Most are cleaner, and faster modifications, I didn't fully understand the method to be honest, so I just looked at the code in an abstract way...

POSTED BY: Sander Huisman

This is not bad at all. I'd make modest changes to the first several lines, as below.

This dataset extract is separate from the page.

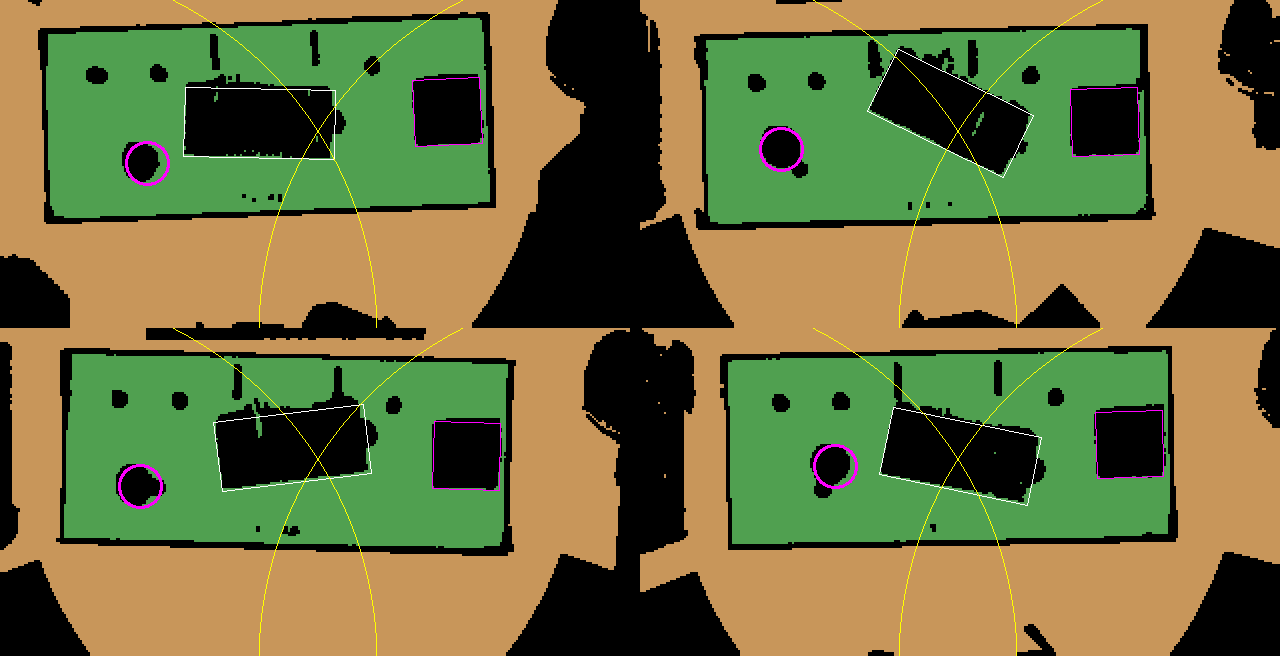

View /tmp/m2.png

cifrado = StringJoin[StringSplit[txt]];
largo = StringLength[cifrado];
trig = StringPartition[cifrado, 3, 1];
rep = Tally[trig];
cant = Select[rep, #[[2]] > 1 &];
posci = Position[trig, #[[1]]] & /@ cant;
dista = Flatten[Differences[#] & /@ posci];
dists = Sort[Tally[dista]]

(* Out[1008]= {{14, 1}, {42, 5}, {48, 1}, {56, 13}, {87, 1}, {98, 
  1}, {126, 4}, {130, 1}, {168, 3}, {196, 1}, {238, 1}, {252, 
  1}, {259, 2}, {266, 1}, {294, 1}, {316, 1}, {322, 1}, {376, 
  1}, {401, 1}, {403, 1}, {420, 1}, {479, 1}, {524, 1}, {580, 
  1}, {583, 1}, {714, 1}, {805, 1}} *)

From here, your use of FactorInteger I think is good. I do not see exactly how you then deduce 14 as a candidate period, though I can think of ways that could happen, so maybe that part needs elaboration. An alternative might be to do an irregular Fourier transform.

dft[w_?NumberQ, gaps_, lens_] := Total[Exp[I*w*gaps]*lens]

Plot[Abs[dft[w, periodmults, dists[[All, 2]]]], {w, 0, 3}, 
 PlotRange -> All, PlotPoints -> 300]

enter image description here

If you home in on the first two peak frequencies, you will find that they are near .454 and .898. 2*Pi/peak gives very close to 7 and 14. Also if you clip all repeated triads that have fewer than three appearances, the signal for period 14 improves somewhat.